«И все, что вчера было собрано вместе, завтра рассеется»
«Эфемерный музей» Фрэнсиса Хаскелла
14 июня 2022
В Издательстве Европейского университета в Санкт-Петербурге вышел перевод новаторской книги британского искусствоведа Фрэнсиса Хаскелла (1928—2000) «Эфемерный музей: картины старых мастеров и становление художественной выставки» — социальная история европейских временных смотров, предостерегающая о власти изменчивого контекста над нашими представлениями об искусстве и художественных процессах. Сегодня мы публикуем фрагмент книги, любезно предоставленный в распоряжение редакции Masters Journal издательством.

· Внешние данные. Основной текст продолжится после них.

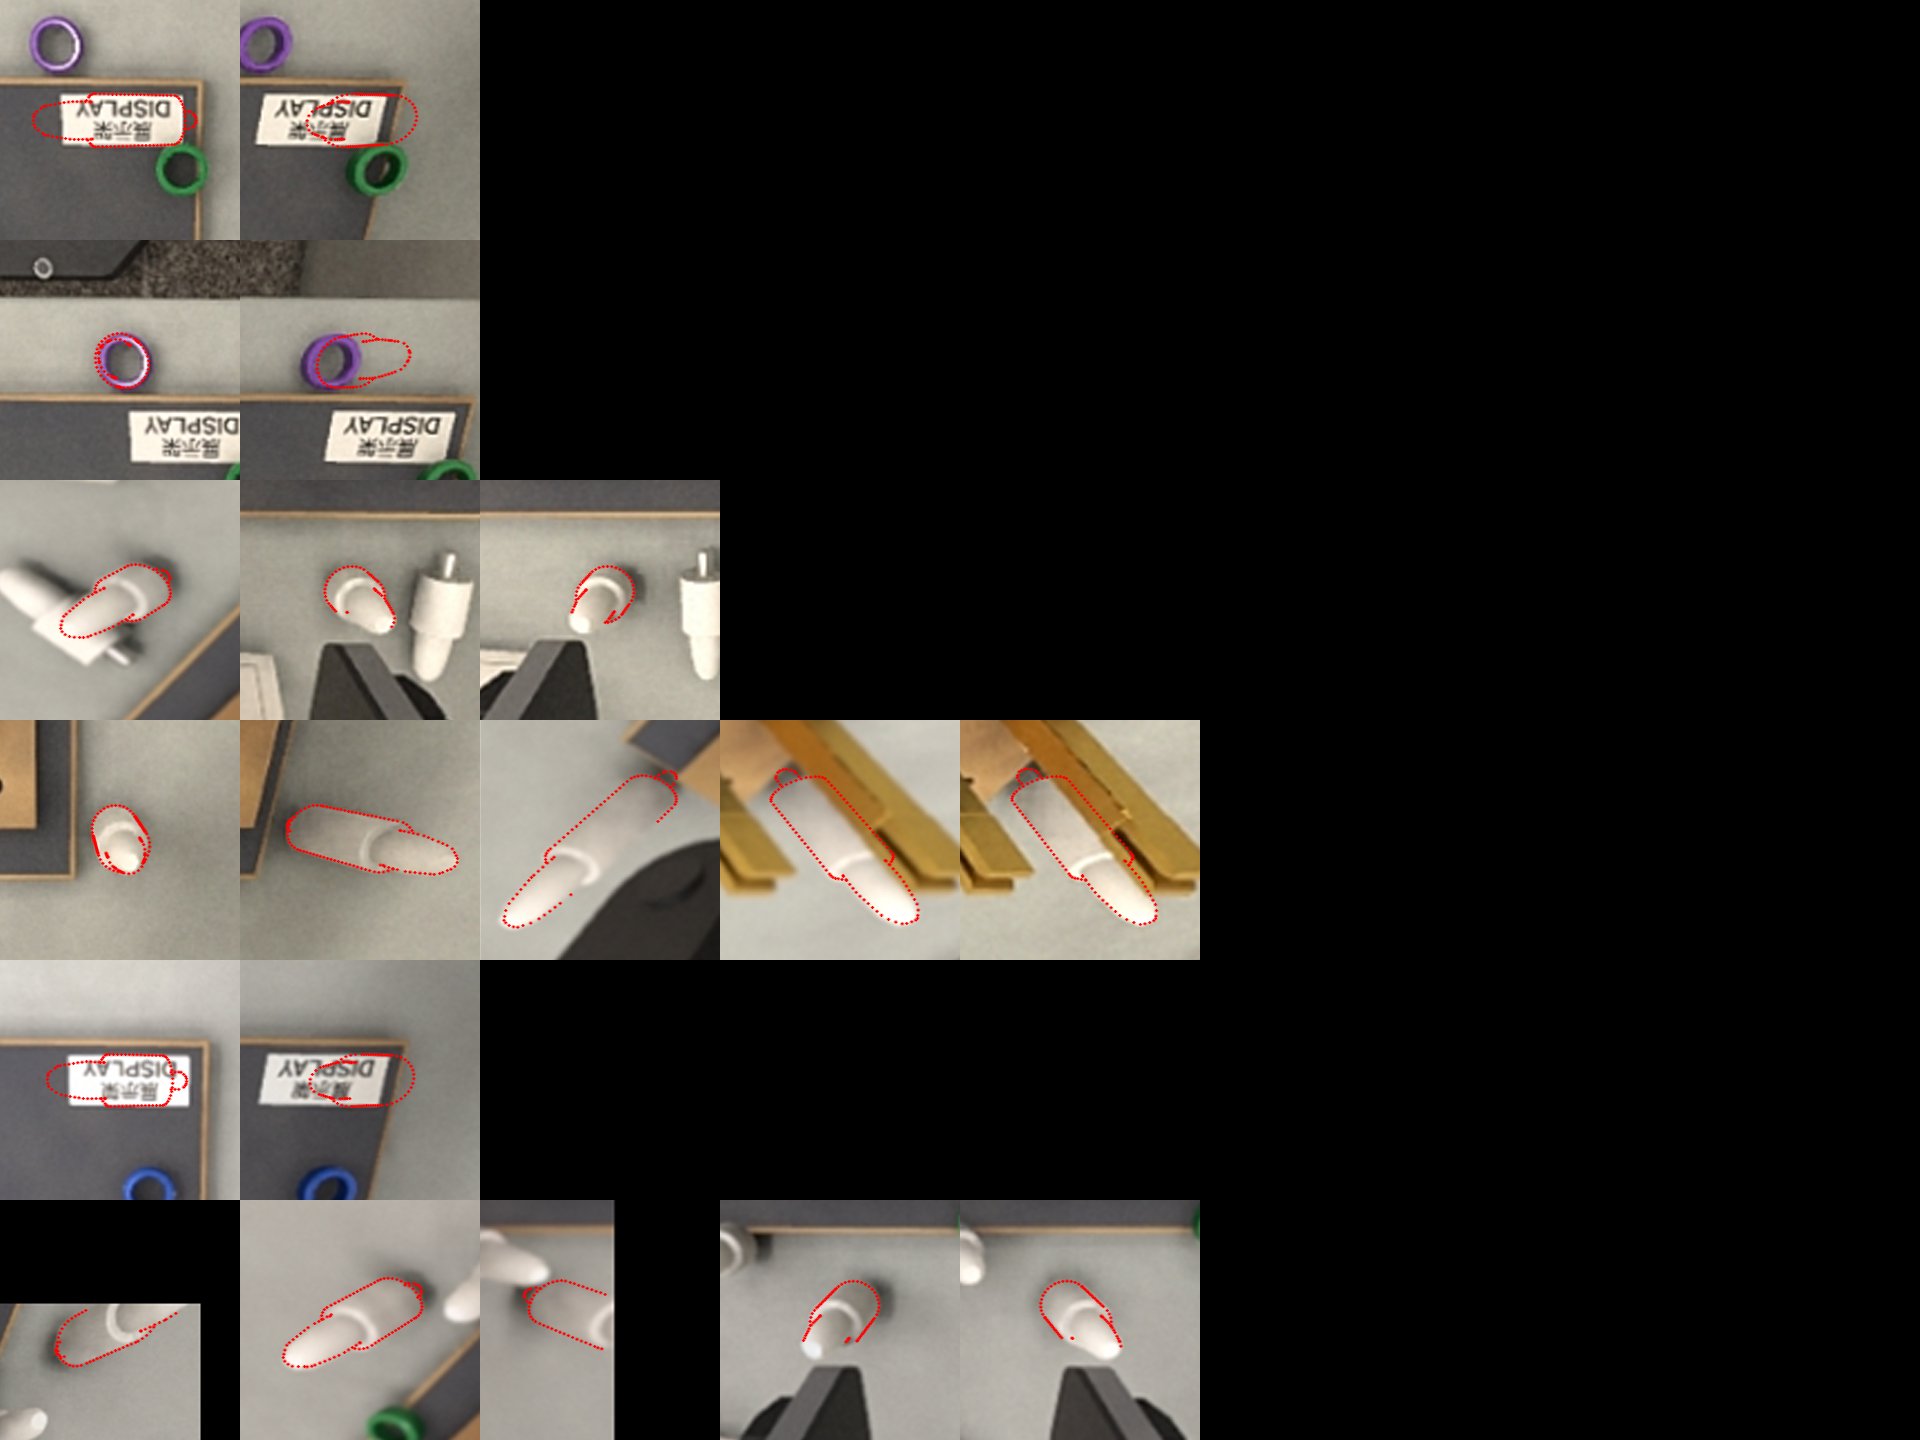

Высоко в небесах, в милях над нами, реактивные самолеты несут на борту картины Тициана и Пуссена, Ван Дейка и Гойи. Между тем внизу хранители музеев и галерей по всей Европе и в Соединенных Штатах следят за передачей картин, обычно висевших у них на стенах, в неприступные, битком набитые хранилища и занимаются подготовкой новых пространных этикеток. Бухгалтеры рассчитывают, как можно повлиять на дефицит текущего годового бюджета, и сокрушаются о невозможности заполучить Моне или Ван Гога, а где-то сверхурочно трудятся работники типографий, чтобы точно в срок напечатать объемные каталоги, портье в отелях охотно принимают или с сожалением отклоняют дополнительную бронь, а ученые расставляют окончательные акценты в докладах, которые вскоре прочтут на очередном симпозиуме. Сегодня выставка картин старых мастеров в западном художественном мире — такая же сложившаяся институция, как публичный музей и иллюстрированная монография, причем жизнеспособность последних, как кажется порой, напрямую зависит от популярности этого сравнительно нового изобретения. И действительно, выставки, посвященные круглым датам — юбилеям рождения или смерти какого-нибудь старого мастера, стали практически обязательными, и пренебречь таким поводом для выставки значит навлечь на себя упреки и ученых, и публики.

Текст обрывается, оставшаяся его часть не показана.